Estrella zog sich an der Reling hoch. Durch den Rauchschleier sah sie, wie die Dschunke, die versucht hatte, sich an die SILVER STAR heranzuziehen, gurgelnd in den Fluten versank. Hier und da flammte es noch kurz auf wie ein letztes Aufbäumen.
Da knallte es dicht neben ihr. Ein Mann war aus den Wanten gestürzt. In seinem Hals klaffte eine Schusswunde. Es war Gerald Marton, der Segelmacher.
Die Corsarin blickte sich gehetzt um. Sie hatte ihre Waffe verloren. Da sah sie den Krummsäbel eines toten Chinesen. Sie riss ihn aus dessen erschlaffter Hand und stürmte in das Getümmel auf dem Vorderdeck. Blutig bahnte sie sich einen Weg.
Helen stand leicht benommen am Niedergang zum Kapitänsdeck. Da sah sie die zweite, noch unversehrte Dschunke langsam auf das Heck zulaufen. Die Absicht war klar. Man wollte die SILVER STAR am Ruder rammen.
»Bastarde!«, zischte sie. Sie raste die Treppe hinauf. Dort stand die Heckkanone. Helen hatte sie installiert, trotz des Einwandes von Estrella.{i}
Niemand hielt sich im Moment hier oben auf.
In aller Hast lud sie Pulver in das kurze, dicke Rohr. Sie benötigte alle Kraftreserven, um die Kugel anzuheben.

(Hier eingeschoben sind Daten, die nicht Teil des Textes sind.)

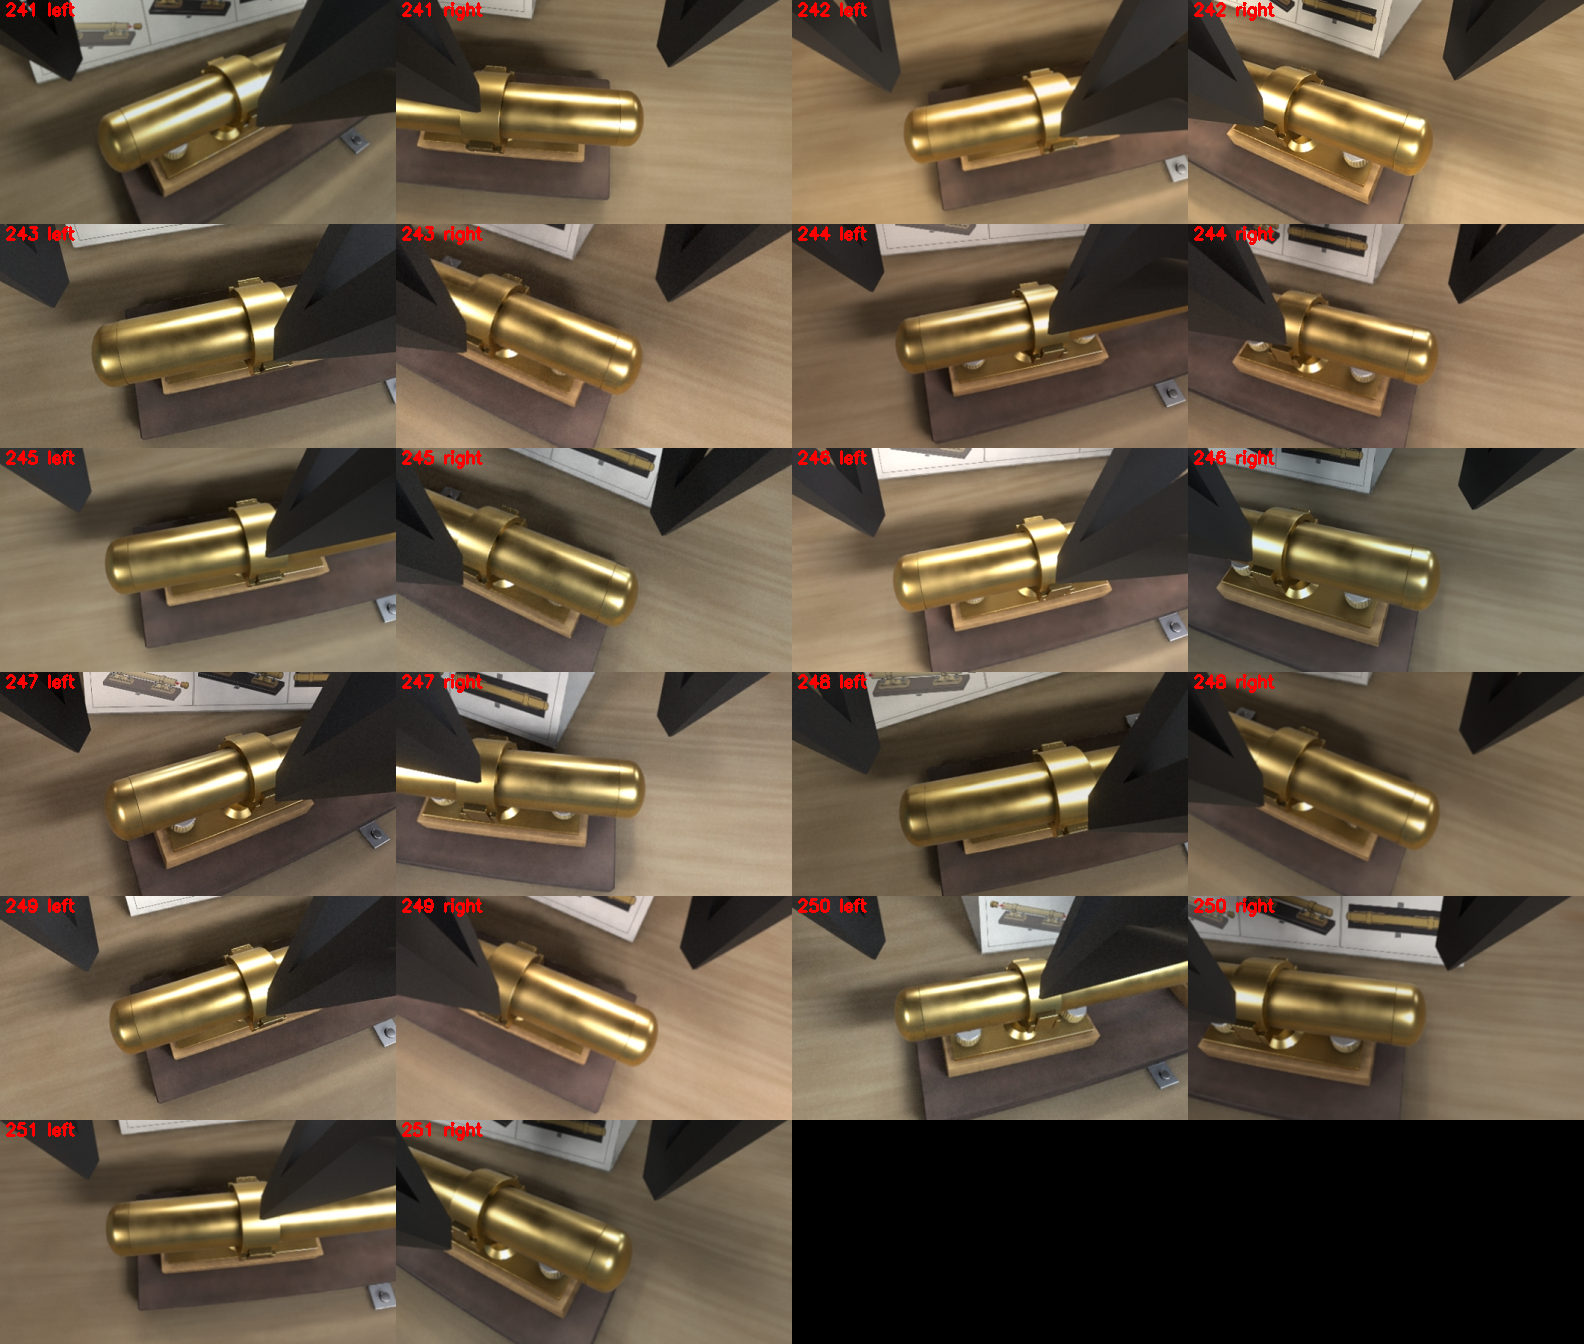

Die Dschunke hatte sich bis auf vierzig Meter genähert.
Die Lunte!, schrie es durch Helens Kopf. Wo ist die verfluchte Lunte?

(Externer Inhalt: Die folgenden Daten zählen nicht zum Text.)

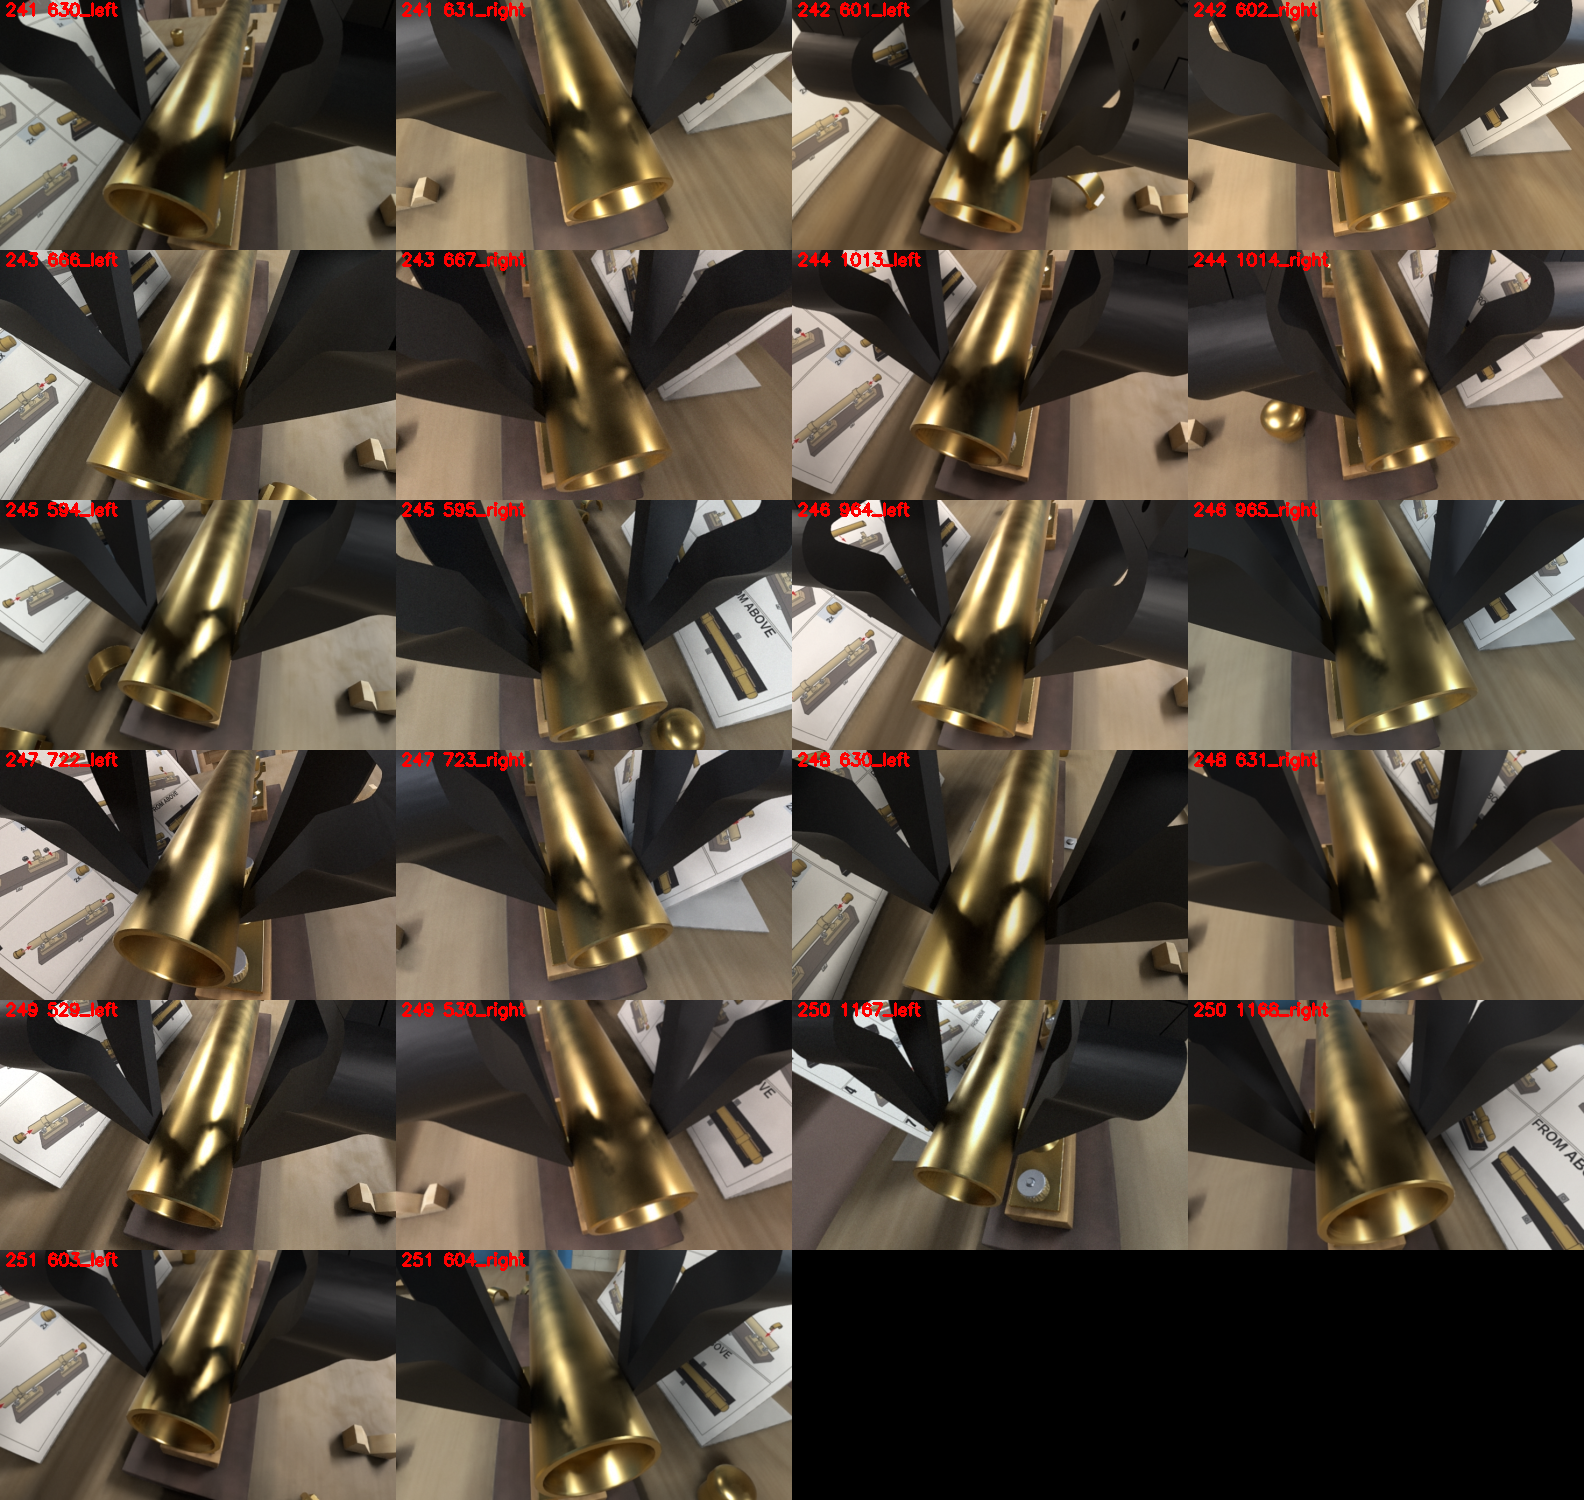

Endlich fand sie sie unter der Kanone in einem Stoffsäckchen. Nebst dem Feuerstein.
Jetzt der Dolch. Klinge und Feuerstein … Oh Herrgott hilf.

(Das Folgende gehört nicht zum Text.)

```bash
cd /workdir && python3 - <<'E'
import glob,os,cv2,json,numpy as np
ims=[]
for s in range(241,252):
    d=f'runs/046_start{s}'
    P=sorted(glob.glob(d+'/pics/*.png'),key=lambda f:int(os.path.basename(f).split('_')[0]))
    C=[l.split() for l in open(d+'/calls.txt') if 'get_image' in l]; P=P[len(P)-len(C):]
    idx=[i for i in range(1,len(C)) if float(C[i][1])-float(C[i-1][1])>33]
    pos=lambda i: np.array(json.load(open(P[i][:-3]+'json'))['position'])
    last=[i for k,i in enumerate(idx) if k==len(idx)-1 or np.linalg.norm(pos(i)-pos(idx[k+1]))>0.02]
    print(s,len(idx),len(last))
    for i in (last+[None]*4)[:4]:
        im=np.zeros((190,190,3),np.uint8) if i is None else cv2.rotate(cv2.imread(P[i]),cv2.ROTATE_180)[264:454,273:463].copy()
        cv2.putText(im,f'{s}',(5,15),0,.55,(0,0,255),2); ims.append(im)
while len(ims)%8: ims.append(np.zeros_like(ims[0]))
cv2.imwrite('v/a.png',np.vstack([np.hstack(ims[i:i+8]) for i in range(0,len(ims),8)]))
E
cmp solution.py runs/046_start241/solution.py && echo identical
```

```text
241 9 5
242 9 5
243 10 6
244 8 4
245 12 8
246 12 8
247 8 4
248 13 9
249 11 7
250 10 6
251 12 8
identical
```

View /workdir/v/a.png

Die Dschunke war nur noch zehn Meter entfernt. Jeden Augenblick würde es krachen.
Da! Der Funke, die Lunte begann zu glimmen. Der Wind entfachte das winzige Hoffnungslicht zur Flamme. Helen hatte keine Zeit mehr zum Zielen. Die Flamme an die Zündschnur. Sie warf sich zurück hinter eine mächtige Taurolle.
Die Detonation wollte ihre Trommelfelle sprengen.
Die Kugel jagte nur knapp über das Deck und … der Vormast splitterte seitlich, die Kugel zerriss zwei Abspannungen, sauste weiter, zerriss den Rudergänger und knallte in die Kajüte. Gleichzeitig traf der Rumpf der Dschunke das Heck der SILVER STAR kurz neben dem Ruderblatt. Es knirschte und jammerte und krachte. Teile der Reling flogen über die liegende Helen hinweg. Sie vernahm die Schreie der Dschunkenmannschaft. Das chinesische Schiff schien plötzlich zurückgestoßen zu werden.
Dann brach der Mittelmast, weil die Abspannungen zerrissen waren.
Langsam knickte der Mastbaum, die schwere Leinwand fiel auf Deck und begrub einen Teil der Mannschaft. Dann stürzte der Mast nach Backbord. Die Dschunke bekam schwere Schlagseite.